Pris dans l’escalier, un tronc d’aulne, teint aux couleurs de l’architecture, un gris métallisé. Il semble là de tout temps. Peut-être était-il déjà là bien avant la médiathèque quand le lieu n’était encore qu’un cirque de verdure où fleurissaient les caravanes des Harkis. Il est comme empêtré dans cet escalier. Empêtré dans une histoire qui ne le concerne que partiellement. Mais il le vit bien.

Dans la troisième partie de la médiathèque en hauteur, à la verticale, trois troncs, deux pins maritimes, un pin des Landes. Légèrement inclinés, un tronc n’est jamais tout à fait droit. Je l’ai déjà dit à une géométrie fixe, pure répond une géométrie organique. Ils sont comme vidés. Leur contenu aurait pu être la cellulose nécessaire à la fabrication du papier des pages des livres, des bandes dessinées en dessous soigneusement rangés sur les étagères. On ouvre le livre, on ferme l’arbre. On ferme le livre, on ouvre l’arbre.

En périphérie de ces troncs, sur les murs, sur les côtés des étagères, des photographies, d’autres œuvres plus discrètes, plus timides aussi.

L’ensemble de cette exposition est conçue en fonction de l’architecture, de la circulation des personnes et de la fonction du lieu. Le titre : La forêt qui se cache dans l’arbre qui se cache dans la forêt qui se cache. Un titre comme un écho au spectacle, Le Recours aux Forêts programmé fin février.

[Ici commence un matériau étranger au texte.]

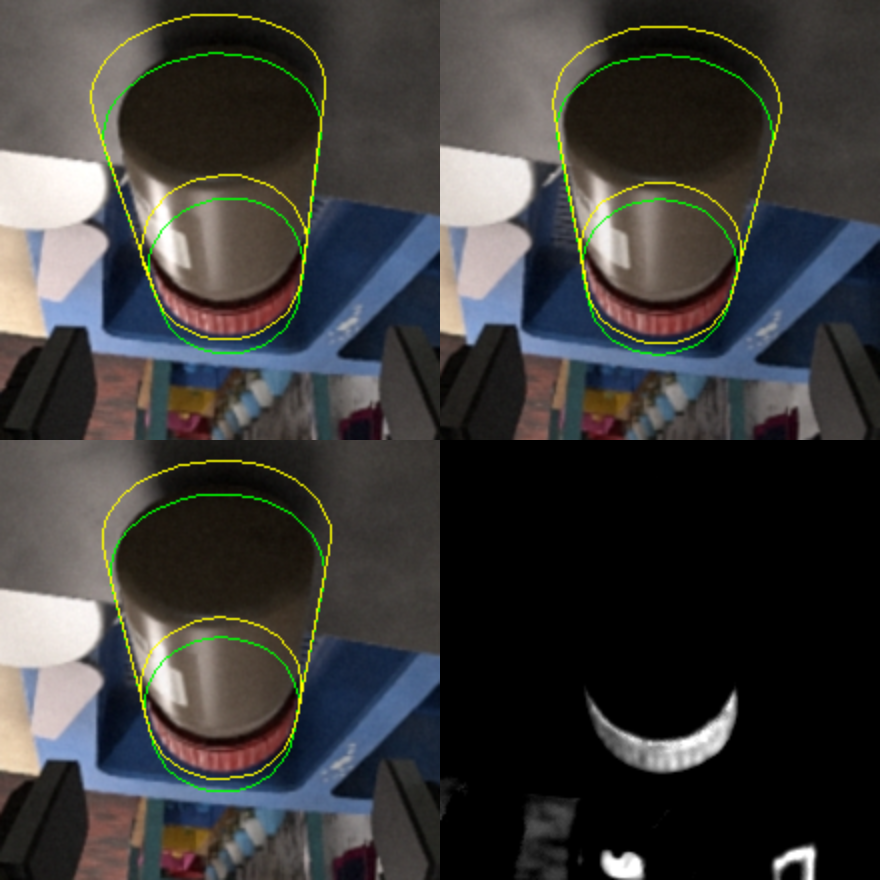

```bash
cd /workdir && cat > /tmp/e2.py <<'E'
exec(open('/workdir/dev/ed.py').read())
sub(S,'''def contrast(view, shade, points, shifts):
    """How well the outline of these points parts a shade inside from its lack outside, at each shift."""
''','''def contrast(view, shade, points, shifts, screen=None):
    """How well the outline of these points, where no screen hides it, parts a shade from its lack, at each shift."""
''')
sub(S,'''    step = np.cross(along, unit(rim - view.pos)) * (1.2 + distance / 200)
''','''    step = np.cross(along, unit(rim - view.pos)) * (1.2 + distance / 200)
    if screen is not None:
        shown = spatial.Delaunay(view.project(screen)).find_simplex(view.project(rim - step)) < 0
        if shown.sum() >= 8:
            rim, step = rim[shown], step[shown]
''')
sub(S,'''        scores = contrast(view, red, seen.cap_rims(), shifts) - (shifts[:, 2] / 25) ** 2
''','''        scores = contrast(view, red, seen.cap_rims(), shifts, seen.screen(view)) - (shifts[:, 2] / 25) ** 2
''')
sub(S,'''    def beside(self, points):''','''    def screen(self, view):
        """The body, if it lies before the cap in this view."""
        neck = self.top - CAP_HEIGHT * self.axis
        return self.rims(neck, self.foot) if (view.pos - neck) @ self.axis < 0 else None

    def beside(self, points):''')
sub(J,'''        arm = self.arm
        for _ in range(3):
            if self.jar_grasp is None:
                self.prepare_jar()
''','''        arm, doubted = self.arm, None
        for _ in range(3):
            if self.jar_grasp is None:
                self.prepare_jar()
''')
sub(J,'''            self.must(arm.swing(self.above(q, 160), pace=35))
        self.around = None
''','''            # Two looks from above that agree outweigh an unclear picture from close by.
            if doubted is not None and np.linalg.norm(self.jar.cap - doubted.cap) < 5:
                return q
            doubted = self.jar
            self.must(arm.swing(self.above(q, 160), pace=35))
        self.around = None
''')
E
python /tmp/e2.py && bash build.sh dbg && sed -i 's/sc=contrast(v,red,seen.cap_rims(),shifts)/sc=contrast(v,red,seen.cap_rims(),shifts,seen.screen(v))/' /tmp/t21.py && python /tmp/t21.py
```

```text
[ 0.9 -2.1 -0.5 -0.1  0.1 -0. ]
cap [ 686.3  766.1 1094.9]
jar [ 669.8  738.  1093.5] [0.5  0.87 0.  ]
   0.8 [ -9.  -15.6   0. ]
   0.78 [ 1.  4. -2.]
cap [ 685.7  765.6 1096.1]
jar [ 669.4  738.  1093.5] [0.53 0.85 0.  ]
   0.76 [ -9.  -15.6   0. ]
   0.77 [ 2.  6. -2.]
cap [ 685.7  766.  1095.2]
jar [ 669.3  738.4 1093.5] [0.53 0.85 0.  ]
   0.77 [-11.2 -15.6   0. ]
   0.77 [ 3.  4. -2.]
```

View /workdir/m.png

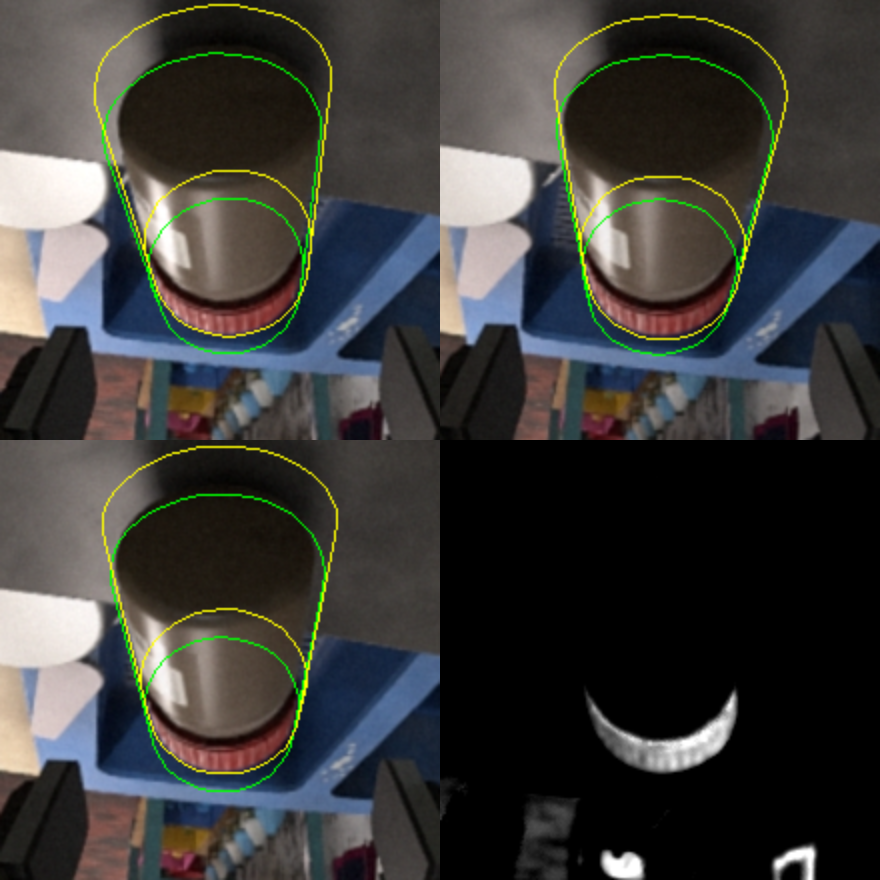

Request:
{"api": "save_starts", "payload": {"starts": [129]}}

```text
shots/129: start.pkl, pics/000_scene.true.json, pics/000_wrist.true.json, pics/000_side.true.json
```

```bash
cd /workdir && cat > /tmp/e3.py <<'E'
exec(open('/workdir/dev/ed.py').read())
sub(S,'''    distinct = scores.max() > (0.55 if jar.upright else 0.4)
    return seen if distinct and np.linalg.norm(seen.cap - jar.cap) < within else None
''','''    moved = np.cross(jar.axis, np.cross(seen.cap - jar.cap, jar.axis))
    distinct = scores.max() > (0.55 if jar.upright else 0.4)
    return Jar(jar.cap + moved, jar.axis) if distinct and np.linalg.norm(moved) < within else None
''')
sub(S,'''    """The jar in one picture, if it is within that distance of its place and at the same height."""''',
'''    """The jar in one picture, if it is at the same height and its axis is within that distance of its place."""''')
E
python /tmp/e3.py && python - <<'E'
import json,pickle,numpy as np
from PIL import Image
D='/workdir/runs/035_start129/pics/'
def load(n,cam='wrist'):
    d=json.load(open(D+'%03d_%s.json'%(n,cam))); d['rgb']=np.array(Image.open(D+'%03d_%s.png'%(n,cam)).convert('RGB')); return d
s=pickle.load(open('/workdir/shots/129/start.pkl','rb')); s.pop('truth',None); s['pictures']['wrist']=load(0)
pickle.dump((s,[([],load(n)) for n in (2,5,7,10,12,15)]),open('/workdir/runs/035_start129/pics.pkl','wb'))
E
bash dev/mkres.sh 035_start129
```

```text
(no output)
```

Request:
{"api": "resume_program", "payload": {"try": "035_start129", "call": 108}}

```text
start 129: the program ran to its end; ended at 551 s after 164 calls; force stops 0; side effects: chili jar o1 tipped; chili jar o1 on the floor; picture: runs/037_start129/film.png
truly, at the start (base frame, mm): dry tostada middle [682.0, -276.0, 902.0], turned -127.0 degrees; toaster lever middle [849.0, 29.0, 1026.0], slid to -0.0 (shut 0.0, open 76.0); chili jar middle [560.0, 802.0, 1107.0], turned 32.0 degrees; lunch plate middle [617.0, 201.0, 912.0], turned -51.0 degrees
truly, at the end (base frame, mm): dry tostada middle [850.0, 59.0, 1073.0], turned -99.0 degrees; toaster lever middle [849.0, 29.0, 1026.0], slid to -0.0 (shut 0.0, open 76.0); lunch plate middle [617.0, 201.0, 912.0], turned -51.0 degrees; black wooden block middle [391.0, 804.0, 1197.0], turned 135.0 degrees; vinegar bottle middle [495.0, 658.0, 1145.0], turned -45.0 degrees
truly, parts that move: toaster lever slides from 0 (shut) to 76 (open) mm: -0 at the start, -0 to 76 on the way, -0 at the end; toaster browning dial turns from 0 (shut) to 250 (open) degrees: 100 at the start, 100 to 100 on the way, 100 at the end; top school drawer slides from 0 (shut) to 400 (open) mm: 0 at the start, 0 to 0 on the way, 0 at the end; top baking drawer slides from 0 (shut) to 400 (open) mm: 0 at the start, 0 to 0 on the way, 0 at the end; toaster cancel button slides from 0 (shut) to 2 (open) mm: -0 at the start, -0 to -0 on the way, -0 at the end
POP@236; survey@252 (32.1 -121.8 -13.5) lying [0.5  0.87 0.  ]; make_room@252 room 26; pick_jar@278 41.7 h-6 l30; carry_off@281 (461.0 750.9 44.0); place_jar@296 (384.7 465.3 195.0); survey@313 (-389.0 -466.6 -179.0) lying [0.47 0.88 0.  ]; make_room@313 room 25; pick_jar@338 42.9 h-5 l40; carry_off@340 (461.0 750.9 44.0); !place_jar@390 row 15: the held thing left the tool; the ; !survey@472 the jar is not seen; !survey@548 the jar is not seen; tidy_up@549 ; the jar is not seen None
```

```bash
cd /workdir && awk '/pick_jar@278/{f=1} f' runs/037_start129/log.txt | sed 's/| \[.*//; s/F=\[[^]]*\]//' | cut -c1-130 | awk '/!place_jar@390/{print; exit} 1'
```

Au vu de ma démarche, j’ai souvent recours aux forêts. En forêt je me perds, je n’ai aucun sens de l’orientation. Je me perds mais c’est sans doute parce que j’aime ça. J’aime vivre en pure perte. Dans chacun des troncs que je creuse, c’est à la fois remonter le temps et disparaitre dans la part de temps qui m’incombe. J’aime cette idée de passager clandestin. De trajectoire d’un être à un autre être. D’un lieu à un autre lieu. Mille trajectoires, aucun centre, les résonances quotidiennes des forêts du massif des Maures. La nuit, seul, plus rien des signes qui formulent un quotidien, la dimension géologique du massif, la nuit et les étoiles. Là-haut. Là-bas. Les futaies, les sous-bois, l’incessant tangage des ramures des pins. Plus rien. On rejoint la dimension anonyme d’un monde en devenir. Un monde conçu comme un univers infini.